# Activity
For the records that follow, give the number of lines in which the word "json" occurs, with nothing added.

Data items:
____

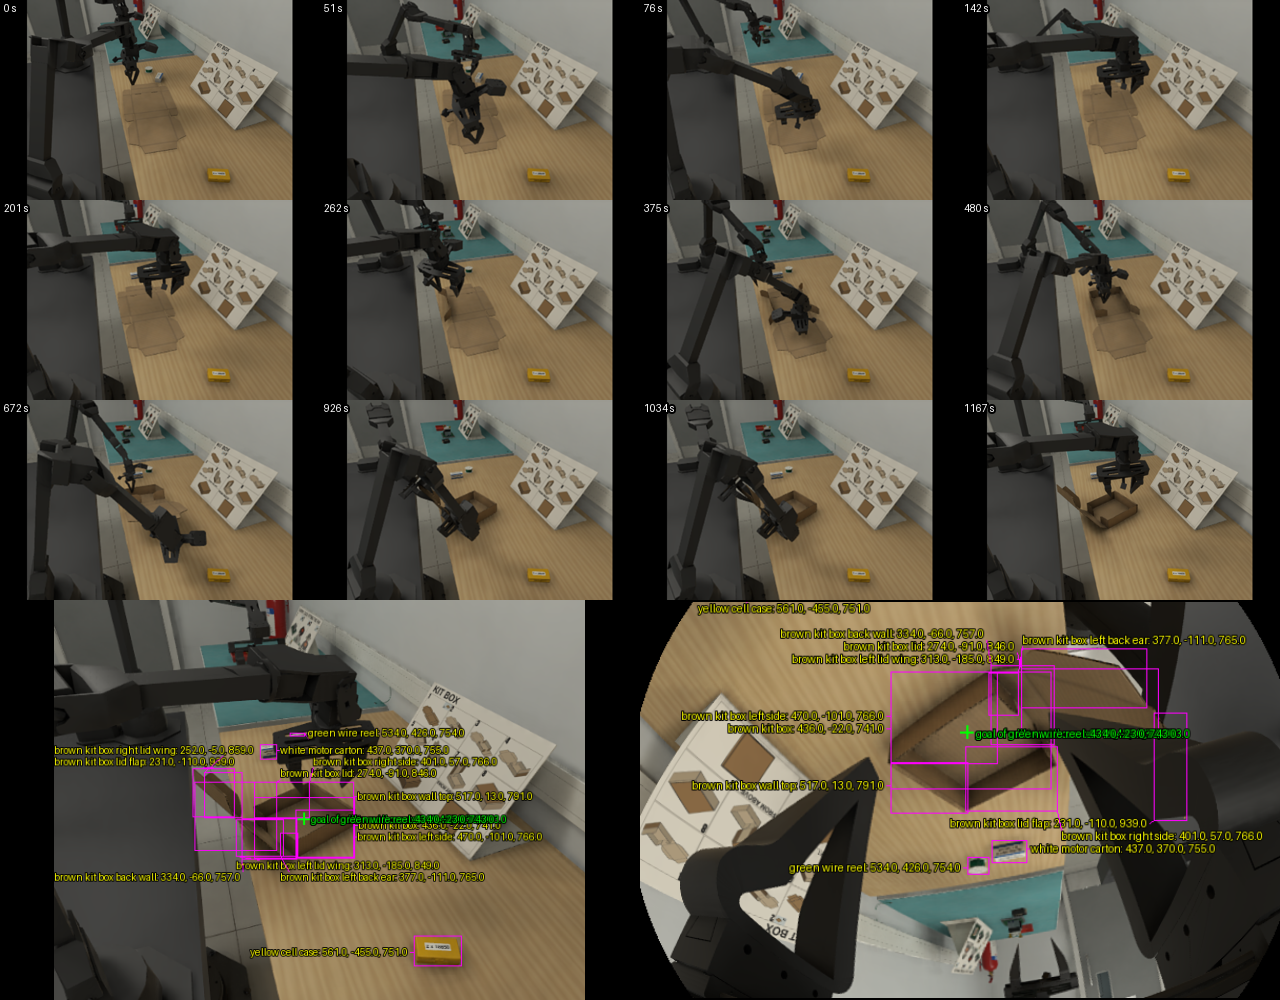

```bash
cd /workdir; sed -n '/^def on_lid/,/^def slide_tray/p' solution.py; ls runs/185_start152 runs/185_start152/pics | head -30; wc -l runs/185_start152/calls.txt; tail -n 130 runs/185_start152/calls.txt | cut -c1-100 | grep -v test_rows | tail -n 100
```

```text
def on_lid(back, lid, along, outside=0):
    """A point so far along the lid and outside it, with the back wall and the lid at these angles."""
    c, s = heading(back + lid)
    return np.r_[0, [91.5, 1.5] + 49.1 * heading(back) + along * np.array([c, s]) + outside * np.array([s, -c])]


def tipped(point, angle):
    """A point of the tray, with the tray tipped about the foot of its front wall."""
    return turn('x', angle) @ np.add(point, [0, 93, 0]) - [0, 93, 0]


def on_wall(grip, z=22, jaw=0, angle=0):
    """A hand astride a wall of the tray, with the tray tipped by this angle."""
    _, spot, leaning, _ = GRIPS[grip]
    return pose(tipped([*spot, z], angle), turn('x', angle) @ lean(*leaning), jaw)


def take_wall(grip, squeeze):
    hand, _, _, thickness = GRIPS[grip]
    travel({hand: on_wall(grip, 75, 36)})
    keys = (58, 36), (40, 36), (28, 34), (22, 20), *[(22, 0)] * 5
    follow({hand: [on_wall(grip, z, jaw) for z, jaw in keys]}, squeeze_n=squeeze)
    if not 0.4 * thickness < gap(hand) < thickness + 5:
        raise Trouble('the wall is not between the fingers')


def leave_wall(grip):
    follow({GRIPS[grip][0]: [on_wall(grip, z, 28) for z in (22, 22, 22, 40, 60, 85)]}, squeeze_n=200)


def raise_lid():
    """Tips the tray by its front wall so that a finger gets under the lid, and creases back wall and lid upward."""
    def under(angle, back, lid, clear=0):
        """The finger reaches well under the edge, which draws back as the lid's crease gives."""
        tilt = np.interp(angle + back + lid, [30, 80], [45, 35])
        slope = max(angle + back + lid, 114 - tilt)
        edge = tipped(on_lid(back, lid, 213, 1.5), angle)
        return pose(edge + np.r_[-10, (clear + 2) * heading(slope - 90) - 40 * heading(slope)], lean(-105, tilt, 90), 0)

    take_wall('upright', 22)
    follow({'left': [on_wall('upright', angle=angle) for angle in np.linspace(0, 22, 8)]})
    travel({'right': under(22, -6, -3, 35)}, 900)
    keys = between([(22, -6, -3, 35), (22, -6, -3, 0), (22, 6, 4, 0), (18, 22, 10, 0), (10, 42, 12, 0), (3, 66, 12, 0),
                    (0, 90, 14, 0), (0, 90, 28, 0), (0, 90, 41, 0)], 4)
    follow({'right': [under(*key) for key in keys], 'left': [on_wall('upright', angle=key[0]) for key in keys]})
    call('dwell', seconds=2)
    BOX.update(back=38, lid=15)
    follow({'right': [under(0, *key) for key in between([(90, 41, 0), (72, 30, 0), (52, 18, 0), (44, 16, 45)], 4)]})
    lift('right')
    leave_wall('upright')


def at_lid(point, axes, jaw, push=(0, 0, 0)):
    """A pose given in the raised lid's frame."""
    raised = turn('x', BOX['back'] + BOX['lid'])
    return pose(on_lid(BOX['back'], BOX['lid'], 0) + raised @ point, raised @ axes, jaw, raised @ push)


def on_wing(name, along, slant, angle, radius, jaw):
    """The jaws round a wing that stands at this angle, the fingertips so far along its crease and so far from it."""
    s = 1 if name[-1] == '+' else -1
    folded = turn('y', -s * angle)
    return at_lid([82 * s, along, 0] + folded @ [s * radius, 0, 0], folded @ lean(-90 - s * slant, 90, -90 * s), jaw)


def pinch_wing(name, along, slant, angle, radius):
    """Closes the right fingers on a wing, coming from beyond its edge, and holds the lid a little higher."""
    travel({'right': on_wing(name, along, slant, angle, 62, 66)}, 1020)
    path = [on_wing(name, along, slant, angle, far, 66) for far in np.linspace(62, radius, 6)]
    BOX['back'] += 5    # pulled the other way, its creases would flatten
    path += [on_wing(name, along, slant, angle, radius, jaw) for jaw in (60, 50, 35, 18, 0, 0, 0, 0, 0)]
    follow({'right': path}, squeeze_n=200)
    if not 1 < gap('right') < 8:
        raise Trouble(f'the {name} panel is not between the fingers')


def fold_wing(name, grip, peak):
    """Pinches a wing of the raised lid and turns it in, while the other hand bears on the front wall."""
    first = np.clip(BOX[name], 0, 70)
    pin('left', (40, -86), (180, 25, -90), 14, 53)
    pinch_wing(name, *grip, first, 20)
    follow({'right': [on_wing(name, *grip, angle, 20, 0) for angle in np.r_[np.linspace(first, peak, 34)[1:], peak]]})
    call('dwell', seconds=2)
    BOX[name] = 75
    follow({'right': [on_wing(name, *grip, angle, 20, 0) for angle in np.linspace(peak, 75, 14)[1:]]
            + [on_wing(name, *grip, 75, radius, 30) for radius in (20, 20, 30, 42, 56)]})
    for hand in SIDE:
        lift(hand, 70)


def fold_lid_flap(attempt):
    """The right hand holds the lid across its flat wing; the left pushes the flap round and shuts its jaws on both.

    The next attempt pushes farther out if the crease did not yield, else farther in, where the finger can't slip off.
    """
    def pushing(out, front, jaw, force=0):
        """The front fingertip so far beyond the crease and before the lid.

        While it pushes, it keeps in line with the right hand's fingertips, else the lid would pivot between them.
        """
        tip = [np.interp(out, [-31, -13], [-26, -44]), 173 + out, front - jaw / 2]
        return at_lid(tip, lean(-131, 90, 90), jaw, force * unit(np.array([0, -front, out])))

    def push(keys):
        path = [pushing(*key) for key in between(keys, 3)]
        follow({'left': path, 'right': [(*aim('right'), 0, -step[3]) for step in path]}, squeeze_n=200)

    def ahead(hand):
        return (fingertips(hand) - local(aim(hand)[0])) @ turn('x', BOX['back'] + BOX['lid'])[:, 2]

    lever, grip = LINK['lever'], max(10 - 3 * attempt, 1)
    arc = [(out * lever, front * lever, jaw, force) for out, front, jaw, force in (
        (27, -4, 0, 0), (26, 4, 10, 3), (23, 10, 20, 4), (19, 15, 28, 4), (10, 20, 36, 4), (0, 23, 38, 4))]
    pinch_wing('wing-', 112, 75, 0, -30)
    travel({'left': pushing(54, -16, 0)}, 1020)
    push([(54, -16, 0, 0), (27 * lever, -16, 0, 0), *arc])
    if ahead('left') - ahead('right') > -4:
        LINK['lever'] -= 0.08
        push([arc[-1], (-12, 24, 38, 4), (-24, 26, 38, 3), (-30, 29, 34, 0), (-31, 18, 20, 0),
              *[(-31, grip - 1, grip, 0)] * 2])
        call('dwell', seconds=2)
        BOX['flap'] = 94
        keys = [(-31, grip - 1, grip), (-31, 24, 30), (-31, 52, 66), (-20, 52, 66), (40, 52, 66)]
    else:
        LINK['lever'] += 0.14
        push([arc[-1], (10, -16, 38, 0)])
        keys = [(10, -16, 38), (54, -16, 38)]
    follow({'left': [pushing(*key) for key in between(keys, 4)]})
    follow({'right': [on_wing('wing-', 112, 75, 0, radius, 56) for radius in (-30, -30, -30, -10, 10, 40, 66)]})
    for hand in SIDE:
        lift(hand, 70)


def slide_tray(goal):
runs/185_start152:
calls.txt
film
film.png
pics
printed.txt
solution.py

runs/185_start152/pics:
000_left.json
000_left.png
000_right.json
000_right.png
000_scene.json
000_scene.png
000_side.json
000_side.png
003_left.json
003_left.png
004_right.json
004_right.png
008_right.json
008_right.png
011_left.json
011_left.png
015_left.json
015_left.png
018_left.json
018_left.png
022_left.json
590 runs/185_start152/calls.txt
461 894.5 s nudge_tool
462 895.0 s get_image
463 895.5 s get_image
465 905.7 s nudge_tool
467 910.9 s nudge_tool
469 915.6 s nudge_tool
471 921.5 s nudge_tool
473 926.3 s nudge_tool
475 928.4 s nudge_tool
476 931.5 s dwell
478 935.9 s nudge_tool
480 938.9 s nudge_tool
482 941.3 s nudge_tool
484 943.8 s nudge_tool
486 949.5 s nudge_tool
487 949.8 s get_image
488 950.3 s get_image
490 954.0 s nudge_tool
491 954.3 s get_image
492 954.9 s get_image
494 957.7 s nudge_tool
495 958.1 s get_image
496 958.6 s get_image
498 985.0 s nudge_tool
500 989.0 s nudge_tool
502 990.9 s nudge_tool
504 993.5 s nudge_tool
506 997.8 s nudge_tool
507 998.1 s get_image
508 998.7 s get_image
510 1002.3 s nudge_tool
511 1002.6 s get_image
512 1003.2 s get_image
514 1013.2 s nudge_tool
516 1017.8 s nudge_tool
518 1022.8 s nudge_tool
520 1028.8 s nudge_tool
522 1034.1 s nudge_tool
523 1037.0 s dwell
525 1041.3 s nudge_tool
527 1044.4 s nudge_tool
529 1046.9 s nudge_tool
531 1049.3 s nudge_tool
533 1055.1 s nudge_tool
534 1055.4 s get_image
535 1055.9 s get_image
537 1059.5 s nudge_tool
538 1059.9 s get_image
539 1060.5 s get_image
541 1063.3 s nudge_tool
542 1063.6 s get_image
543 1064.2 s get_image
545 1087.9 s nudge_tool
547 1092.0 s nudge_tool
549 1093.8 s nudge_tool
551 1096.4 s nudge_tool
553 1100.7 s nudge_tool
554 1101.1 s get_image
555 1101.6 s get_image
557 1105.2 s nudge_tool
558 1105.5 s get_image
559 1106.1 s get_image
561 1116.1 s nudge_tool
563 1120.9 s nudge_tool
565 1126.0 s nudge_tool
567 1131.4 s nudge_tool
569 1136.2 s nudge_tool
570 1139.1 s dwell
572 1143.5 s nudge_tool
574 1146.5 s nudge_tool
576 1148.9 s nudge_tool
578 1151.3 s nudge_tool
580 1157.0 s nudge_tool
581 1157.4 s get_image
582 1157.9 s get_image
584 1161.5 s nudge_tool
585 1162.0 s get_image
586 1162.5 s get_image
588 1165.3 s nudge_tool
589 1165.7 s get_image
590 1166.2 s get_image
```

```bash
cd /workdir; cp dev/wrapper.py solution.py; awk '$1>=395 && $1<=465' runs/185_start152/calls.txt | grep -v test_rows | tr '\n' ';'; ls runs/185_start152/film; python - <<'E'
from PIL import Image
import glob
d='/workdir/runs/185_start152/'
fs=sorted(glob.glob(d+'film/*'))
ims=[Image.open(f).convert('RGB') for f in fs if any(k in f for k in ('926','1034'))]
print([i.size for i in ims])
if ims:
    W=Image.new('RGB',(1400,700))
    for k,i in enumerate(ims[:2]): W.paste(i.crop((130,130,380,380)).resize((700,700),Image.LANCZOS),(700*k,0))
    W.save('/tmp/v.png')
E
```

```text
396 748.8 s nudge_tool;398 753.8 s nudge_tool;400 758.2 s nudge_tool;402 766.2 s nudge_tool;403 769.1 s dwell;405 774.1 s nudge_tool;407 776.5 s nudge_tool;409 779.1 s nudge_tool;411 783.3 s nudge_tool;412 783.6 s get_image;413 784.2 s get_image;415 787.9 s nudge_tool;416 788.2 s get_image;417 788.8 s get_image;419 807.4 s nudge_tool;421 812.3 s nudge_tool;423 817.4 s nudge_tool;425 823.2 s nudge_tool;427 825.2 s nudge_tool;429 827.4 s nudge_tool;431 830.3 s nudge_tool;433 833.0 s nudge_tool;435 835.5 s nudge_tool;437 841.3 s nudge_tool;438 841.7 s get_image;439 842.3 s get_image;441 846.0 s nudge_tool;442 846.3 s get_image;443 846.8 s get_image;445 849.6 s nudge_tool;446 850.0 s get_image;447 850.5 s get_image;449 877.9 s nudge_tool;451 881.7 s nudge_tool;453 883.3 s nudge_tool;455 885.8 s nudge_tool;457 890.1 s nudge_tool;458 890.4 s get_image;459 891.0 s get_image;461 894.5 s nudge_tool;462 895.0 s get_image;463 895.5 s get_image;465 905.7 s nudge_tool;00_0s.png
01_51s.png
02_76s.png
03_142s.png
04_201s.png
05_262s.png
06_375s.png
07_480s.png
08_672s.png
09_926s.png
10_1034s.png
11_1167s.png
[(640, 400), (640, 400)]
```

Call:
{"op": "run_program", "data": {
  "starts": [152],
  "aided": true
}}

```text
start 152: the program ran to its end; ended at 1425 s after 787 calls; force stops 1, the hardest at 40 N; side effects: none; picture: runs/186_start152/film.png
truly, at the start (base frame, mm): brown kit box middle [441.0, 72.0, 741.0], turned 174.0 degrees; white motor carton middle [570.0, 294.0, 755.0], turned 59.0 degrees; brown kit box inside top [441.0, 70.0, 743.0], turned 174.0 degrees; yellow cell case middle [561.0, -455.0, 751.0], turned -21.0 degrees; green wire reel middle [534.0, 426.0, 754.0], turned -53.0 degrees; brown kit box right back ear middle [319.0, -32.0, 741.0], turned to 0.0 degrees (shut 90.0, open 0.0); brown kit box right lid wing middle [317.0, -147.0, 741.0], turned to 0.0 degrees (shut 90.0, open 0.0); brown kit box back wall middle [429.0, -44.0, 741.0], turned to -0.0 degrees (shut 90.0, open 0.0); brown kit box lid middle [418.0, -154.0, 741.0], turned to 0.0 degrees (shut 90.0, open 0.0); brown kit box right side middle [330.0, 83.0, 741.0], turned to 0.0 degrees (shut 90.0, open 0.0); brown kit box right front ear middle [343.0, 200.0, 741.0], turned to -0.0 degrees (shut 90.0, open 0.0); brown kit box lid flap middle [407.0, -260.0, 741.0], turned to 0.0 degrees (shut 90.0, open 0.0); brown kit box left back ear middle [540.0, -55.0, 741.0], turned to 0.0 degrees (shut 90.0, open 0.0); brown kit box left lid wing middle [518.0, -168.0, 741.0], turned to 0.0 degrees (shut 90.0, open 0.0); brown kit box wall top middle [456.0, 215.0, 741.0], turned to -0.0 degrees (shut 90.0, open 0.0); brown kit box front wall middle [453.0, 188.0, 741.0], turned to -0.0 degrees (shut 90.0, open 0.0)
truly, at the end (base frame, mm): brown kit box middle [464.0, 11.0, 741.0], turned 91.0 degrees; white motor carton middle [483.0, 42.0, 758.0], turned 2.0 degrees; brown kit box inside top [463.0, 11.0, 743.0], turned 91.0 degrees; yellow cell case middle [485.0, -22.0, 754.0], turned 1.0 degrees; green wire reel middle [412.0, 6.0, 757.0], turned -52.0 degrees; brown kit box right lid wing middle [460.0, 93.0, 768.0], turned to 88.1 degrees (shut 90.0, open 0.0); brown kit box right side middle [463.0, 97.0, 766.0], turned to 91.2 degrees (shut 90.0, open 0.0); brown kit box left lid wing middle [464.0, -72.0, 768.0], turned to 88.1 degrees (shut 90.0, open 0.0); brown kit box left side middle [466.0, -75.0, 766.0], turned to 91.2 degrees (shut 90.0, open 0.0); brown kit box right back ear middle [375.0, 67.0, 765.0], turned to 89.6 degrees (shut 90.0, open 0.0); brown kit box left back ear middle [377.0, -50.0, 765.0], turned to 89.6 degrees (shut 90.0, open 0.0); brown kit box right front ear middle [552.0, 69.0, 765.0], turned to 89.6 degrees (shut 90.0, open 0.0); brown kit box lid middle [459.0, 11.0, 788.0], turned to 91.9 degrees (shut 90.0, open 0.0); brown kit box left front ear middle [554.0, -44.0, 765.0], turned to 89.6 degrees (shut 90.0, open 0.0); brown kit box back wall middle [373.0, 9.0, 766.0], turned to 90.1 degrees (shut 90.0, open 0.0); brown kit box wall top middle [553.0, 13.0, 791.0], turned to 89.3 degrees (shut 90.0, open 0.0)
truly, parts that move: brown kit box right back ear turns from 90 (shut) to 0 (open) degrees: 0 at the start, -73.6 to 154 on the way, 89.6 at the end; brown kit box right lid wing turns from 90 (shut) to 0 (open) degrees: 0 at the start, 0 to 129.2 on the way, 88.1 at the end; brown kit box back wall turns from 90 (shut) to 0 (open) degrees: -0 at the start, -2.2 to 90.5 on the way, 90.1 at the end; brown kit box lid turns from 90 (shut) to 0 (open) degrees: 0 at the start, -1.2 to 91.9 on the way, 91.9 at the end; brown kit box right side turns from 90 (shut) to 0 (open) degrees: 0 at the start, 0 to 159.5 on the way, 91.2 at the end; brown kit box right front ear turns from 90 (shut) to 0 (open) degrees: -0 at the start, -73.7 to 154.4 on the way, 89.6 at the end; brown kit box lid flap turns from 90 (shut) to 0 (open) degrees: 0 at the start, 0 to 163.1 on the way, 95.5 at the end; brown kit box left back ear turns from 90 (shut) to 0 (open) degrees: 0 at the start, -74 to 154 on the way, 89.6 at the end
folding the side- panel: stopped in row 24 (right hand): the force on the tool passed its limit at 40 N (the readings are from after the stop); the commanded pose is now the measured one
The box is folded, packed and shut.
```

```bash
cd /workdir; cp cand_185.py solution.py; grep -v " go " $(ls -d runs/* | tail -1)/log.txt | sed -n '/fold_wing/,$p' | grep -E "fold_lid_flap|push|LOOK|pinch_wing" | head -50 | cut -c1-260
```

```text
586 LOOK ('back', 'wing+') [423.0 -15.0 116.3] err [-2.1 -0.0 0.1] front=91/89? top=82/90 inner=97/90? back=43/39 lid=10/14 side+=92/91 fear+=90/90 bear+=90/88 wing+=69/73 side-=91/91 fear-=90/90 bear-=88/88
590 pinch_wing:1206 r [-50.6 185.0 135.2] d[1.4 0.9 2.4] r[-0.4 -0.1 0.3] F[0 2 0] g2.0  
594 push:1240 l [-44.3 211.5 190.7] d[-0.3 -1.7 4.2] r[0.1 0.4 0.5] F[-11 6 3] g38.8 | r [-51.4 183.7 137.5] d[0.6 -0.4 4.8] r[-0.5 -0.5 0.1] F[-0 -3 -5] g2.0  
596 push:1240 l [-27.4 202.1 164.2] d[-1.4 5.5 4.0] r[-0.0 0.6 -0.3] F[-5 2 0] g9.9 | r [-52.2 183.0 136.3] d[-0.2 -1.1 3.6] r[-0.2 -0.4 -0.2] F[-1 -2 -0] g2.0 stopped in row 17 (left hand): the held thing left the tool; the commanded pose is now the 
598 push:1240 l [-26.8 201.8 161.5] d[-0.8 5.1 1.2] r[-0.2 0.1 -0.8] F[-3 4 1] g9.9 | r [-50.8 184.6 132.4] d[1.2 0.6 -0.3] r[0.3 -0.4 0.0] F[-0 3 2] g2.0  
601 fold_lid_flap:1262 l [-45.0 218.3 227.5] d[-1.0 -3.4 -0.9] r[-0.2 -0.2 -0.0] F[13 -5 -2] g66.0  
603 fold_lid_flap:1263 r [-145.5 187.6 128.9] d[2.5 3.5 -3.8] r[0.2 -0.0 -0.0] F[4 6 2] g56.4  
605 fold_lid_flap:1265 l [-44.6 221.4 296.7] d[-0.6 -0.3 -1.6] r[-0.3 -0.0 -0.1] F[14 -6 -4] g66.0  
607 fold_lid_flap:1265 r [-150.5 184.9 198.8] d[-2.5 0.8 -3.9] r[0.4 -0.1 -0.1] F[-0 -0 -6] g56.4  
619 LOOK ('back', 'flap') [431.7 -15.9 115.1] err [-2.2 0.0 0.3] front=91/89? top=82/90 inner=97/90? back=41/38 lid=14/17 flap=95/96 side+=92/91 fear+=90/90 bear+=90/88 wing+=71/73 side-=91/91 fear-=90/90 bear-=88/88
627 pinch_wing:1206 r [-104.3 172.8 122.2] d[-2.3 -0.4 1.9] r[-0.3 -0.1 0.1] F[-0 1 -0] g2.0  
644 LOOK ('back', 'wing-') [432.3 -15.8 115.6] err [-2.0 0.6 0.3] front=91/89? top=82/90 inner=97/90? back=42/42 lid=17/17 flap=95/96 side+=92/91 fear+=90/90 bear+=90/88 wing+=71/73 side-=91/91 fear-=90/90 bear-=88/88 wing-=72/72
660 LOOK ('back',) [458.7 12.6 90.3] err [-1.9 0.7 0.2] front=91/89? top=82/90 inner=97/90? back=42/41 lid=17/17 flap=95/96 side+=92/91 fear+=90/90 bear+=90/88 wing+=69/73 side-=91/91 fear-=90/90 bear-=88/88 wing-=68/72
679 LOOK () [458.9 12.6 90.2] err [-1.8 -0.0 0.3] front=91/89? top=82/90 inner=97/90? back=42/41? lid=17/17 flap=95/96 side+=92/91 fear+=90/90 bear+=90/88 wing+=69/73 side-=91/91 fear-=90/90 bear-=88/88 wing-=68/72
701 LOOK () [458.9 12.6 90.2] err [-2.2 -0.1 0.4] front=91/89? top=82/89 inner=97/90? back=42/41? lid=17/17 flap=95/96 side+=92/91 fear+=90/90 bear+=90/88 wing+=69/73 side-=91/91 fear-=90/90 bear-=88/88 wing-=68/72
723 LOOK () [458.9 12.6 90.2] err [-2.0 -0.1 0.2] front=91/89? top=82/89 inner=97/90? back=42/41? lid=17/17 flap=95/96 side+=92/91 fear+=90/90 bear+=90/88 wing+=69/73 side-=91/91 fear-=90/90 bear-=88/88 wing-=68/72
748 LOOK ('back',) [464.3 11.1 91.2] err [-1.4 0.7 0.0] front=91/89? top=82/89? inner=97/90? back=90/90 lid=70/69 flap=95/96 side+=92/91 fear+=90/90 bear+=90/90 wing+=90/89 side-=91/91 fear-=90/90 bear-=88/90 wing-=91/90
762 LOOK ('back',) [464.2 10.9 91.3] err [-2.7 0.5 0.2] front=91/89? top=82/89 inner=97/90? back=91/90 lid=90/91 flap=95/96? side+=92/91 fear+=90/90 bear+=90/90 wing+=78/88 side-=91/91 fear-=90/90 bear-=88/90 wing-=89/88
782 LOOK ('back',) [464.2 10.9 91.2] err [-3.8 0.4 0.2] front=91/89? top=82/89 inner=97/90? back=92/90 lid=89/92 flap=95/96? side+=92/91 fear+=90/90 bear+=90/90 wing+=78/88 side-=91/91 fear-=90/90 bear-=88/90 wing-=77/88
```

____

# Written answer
11